CAPP CEO Tim McMillan tried to blame these problems on activists. When Energi Media asked for evidence to prove his claims, the organization refused comment. Kenney has echoed CAPP and also failed to produce evidence because there is none.

“Foreign-funded activists” have become a convenient scapegoat for the Alberta industry’s problems. There is nothing new or accurate about this argument, it’s a talking point for Kenney and CAPP.

Is regurgitating partisan talking points a good example of Centre truth-telling? We suggest it is not.

“The TIER system was designed to meet the needs of Alberta’s environment and economy.”

Alberta introduced a large emitter carbon tax in 2007, the Specified Gas Emitter Regulation (SGER). Rachel Notley and the NDP updated the program in 2018 with the Carbon Competitiveness Incentives Regulation (CCIR), a more rigorous program that applied sector-wide carbon-intensity benchmarks and rewarded efficient producers with low emissions while penalizing producers with high emissions production.

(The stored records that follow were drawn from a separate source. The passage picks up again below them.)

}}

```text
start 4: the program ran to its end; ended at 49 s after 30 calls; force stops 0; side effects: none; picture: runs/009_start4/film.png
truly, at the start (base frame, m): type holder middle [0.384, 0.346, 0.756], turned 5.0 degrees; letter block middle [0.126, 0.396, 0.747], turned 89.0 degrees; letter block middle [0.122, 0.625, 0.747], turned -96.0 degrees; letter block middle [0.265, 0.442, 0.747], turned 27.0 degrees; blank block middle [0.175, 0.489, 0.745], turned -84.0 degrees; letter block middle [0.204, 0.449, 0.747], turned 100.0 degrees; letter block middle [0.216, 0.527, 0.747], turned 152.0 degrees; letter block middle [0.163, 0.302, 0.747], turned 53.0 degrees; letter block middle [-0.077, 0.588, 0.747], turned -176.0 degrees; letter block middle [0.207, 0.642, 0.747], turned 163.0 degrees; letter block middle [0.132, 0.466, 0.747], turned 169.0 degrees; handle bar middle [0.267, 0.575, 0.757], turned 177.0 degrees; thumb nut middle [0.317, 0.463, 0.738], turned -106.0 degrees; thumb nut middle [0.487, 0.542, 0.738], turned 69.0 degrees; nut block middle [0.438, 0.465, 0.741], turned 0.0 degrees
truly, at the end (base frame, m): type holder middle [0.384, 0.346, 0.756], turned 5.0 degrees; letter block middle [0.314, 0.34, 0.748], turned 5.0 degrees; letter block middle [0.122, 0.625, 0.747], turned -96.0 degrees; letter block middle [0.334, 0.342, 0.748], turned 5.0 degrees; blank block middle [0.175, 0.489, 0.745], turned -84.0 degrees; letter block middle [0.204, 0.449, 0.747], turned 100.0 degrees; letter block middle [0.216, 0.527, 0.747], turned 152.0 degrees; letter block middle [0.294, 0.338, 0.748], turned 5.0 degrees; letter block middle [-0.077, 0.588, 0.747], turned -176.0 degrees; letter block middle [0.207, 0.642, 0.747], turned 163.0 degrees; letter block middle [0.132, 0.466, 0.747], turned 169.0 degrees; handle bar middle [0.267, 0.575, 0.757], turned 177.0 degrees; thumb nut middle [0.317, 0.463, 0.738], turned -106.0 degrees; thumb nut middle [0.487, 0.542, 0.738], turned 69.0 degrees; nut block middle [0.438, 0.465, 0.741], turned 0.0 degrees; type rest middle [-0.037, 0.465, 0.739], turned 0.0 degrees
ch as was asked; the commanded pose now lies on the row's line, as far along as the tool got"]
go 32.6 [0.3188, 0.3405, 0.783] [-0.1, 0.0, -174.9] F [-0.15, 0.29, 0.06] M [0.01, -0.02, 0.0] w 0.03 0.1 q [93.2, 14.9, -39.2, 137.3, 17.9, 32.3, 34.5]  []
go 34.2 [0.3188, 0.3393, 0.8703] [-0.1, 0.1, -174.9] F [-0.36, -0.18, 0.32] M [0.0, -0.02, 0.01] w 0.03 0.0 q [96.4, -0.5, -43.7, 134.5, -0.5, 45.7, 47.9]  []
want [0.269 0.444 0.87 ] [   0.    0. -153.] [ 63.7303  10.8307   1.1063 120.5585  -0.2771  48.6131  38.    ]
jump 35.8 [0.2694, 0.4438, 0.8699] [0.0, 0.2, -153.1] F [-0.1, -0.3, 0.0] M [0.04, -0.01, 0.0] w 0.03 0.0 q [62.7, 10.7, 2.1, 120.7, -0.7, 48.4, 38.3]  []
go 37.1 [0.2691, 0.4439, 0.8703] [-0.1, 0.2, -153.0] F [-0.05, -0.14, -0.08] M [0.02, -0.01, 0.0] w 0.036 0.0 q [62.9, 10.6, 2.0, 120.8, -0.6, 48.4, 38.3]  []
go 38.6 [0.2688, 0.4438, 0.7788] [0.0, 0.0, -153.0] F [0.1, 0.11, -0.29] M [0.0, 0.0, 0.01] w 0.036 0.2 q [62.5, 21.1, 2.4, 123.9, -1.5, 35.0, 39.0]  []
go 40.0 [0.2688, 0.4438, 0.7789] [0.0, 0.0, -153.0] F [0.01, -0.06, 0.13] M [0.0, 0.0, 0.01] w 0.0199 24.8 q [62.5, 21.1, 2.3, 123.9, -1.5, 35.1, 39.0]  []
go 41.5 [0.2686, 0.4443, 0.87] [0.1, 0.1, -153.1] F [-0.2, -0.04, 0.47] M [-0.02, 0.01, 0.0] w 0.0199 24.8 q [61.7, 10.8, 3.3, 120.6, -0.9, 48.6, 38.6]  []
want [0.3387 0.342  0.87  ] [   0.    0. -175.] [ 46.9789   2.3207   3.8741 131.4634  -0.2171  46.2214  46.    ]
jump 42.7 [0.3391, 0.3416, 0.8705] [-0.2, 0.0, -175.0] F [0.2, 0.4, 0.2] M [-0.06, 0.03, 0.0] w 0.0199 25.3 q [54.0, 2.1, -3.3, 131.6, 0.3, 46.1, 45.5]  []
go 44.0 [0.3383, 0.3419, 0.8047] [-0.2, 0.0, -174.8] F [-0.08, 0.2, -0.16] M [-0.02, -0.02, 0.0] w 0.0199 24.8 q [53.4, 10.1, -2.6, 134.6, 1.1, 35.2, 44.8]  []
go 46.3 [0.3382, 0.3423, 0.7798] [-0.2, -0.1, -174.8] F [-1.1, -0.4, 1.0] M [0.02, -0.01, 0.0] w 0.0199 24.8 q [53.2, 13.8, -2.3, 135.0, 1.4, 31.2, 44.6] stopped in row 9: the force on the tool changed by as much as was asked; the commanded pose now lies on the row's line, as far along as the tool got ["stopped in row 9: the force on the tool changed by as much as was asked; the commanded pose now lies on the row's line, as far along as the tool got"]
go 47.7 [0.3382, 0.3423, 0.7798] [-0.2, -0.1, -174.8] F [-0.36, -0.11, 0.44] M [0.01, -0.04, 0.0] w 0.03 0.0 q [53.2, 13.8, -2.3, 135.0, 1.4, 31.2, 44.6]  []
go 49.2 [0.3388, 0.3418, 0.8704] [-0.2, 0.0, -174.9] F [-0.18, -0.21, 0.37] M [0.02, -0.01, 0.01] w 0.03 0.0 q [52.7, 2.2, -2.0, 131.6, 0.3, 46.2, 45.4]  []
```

Kenney promised during the election campaign to return to an SGER-style program, which turned out to be TIER. After negotiations with Ottawa, the Alberta government set the carbon price at $30 per tonne, thus avoiding the application of the federal backstop regulations based on the same principles as CCIR. Economists have praised TIER’s design for keeping the Notley government’s “superior carbon-pricing design for the electricity sector,” but criticized the greater “protection for dirtier facilities and, ultimately, more emissions.”

“On average, [TIER] would save producers 60 cents per barrel compared to the current policy,” economist Andrew Leach writes. “It would also mean that an innovation which reduced oil sands emissions intensity at any of these sites would be worth only two thirds as much as it is today, and there would be less incentive to design a site with new, but perhaps more risky emissions-reducing technology.”

What is “true” about Olsen’s take on TIER? Are the dissenting views of the economists untrue? If it isn’t obvious by now, the example of Alberta’s large emitter regulations demonstrates the problems with framing energy issues or narratives as the energy war room does.

Are energy warriors truth-tellers or bullies?

Energy issues are complex, which is why considering them from a right or wrong, true or false perspective is a waste of time. If someone claims to tell the “truth” about energy, that is the first clue they are doing no such thing. When Olsen promises to “reject what is false and promote what is true,” he is tipping his hand. His column dumbs down complex issues and massages them to fit the talking points of the Kenney government and the industry, whose political fingerprints are all over the Centre’s website.

This isn’t truth, it’s propaganda. It’s not a new narrative, just old political messaging with a bland WordPress website and a $120 million budget over four years to mislead Albertans and cause mischief for the government’s critics.

Appel and the Medicine Hat News got it right. Olsen and his crew are a joke because they claim to be truth-tellers when their own words reveal them to be propagandists. And the Centre’s eagerness to pick a fight with an outspoken newspaper does look like an attempt to chill dissent.

Is it a coincidence the Centre picked on a small city newspaper without an energy reporter? Why respond at all? The column is focused on the Centre, not issues. Are the energy warriors that thin-skinned?

And which news organization or journalist will the war room attack next? Whoever it is, the odds are it won’t be an energy news site like Energi Media that knows the issues and can parry the Centre’s clumsy bullying.